= The Wimbledon Trilogy =

Novel trilogy by Nigel Williams

The Wimbledon Trilogy consists of three books written by Nigel Williams set in Wimbledon, London and published by Faber & Faber:

Front cover of The Wimbledon Poisoner illustrated by Pierre Le-Tan

- The Wimbledon Poisoner (1990, ISBN 978-0-571-16131-7) : Henry Farr, a struggling solicitor is desperate to get rid of his wife, Elinor and decides to poison her, following the example of Everett Maltby, the original Wimbledon Poisoner. He obtains a quantity of thallium from a chemist using a forged optician's order and bastes a roast chicken with it. Unfortunately his wife is not feeling hungry and neighbour Donald arrives unexpectedly as the meal is served and takes a large portion with tragic results. Soon his friends and neighbours are dying in great numbers as the poisoning continues to misfire, and at every turn Henry is dogged by Inspector Rush, a friend of Elinor's...
- They Came from SW19 (1992, ISBN 978-0-571-16836-1) : 14 year-old ufologist Simon Britten's father has just died and his spiritualist mother attempts to contact him through the advocacy of The First Church of Christ the Spiritualist, South Wimbledon of which she is a member. At the same time the regular UFO watch on Wimbledon Common also makes contact of a different kind. Simon is caught between the church and aliens and struggles to find the truth...
- East of Wimbledon (1993, ISBN 978-0-571-17151-4): Robert Williams passes himself off as a Muslim to get a job at the Wimbledon Independent Islamic Boys Day School. This pretence is soon under pressure as Robert knows very little about Islam. He is also entrusted with the care of Hasan a blind pupil who is believed by the so-called 'twenty-fourthers' (cf. twelvers), a sect of the nizari ismailis, to be the twenty-fourth imam (cf. Twelfth Imam), whose occultation they eagerly await...

The three books were combined into a single volume entitled The Wimbledon Trilogy in 1995 (ISBN 978-0571176335).

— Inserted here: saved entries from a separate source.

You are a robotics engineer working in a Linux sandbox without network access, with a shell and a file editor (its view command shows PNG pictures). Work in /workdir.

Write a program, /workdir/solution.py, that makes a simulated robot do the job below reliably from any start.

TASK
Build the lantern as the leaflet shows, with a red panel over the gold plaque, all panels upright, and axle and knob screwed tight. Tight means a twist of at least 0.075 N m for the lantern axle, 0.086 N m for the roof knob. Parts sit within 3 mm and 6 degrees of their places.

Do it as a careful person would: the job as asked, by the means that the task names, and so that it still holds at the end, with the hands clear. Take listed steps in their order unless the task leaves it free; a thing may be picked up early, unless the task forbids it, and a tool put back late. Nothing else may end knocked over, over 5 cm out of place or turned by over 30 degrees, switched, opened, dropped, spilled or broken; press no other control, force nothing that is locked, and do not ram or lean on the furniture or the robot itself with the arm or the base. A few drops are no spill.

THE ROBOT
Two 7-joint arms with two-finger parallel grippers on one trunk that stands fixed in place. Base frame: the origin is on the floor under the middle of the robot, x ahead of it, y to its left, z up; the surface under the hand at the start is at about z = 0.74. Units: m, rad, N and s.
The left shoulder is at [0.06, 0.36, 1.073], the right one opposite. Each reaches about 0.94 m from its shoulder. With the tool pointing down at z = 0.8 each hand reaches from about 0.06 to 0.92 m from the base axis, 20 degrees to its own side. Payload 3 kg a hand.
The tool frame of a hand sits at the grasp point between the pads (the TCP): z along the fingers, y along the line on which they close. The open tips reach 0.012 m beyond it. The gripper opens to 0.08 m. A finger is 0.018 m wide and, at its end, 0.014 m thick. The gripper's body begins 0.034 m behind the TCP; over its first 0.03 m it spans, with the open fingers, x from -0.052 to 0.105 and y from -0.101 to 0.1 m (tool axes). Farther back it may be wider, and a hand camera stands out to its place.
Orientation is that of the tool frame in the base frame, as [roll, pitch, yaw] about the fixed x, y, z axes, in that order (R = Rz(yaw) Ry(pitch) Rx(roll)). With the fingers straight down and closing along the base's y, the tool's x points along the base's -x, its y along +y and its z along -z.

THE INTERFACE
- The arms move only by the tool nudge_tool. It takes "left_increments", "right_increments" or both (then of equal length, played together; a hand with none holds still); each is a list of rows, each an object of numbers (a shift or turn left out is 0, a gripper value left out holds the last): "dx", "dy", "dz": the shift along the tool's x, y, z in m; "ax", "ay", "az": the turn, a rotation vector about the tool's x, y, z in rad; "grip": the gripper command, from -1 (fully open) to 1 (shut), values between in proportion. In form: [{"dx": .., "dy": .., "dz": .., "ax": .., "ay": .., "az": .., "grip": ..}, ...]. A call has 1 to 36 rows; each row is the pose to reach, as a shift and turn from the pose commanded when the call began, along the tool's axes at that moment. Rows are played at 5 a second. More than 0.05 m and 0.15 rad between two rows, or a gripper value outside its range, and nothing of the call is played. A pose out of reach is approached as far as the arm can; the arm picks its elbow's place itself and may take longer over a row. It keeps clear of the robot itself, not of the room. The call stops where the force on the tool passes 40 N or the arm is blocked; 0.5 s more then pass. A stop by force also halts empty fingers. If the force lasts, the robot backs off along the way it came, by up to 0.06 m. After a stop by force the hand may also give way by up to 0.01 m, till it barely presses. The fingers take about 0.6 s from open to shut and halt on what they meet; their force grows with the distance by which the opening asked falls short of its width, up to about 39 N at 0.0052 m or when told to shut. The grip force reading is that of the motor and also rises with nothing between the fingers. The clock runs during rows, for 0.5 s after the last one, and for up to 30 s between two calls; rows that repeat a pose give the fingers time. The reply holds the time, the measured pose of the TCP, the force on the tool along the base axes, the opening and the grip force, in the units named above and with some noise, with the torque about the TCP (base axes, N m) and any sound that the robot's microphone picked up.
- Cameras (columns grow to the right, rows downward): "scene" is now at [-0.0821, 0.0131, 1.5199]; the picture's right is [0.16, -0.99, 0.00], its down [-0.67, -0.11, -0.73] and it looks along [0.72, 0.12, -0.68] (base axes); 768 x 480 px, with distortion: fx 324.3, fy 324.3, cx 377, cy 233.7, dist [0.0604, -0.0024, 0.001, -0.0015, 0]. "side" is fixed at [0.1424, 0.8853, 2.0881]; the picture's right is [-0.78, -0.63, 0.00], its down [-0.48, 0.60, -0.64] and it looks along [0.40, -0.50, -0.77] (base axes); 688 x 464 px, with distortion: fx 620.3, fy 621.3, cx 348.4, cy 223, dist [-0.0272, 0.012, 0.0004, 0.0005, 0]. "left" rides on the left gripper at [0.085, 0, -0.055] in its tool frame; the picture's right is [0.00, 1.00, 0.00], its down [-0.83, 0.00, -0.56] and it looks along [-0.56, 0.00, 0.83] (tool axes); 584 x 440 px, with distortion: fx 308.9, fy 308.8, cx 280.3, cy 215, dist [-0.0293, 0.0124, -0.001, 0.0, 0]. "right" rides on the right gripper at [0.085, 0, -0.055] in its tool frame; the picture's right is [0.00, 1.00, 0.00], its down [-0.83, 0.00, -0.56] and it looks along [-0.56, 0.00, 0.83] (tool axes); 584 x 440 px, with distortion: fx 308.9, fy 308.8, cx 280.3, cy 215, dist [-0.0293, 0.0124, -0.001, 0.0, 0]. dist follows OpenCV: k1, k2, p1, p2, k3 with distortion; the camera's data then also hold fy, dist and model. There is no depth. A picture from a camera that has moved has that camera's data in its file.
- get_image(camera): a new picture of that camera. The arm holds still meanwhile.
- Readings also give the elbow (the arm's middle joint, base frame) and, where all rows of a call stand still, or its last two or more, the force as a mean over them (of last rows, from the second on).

Scenes from a Poisoner's Life (1994, ISBN 978-0-571-17403-4), is a series of 12 linked stories, one for each month of the year concerning characters from the Wimbledon Trilogy.

==Screen adaptation==
The Wimbledon Poisoner was adapted for television in 1994 by the BBC. Originally in two parts and directed by Robert Young it starred Robert Lindsay as Henry Farr, Alison Steadman as Elinor and Philip Jackson as Inspector Rush.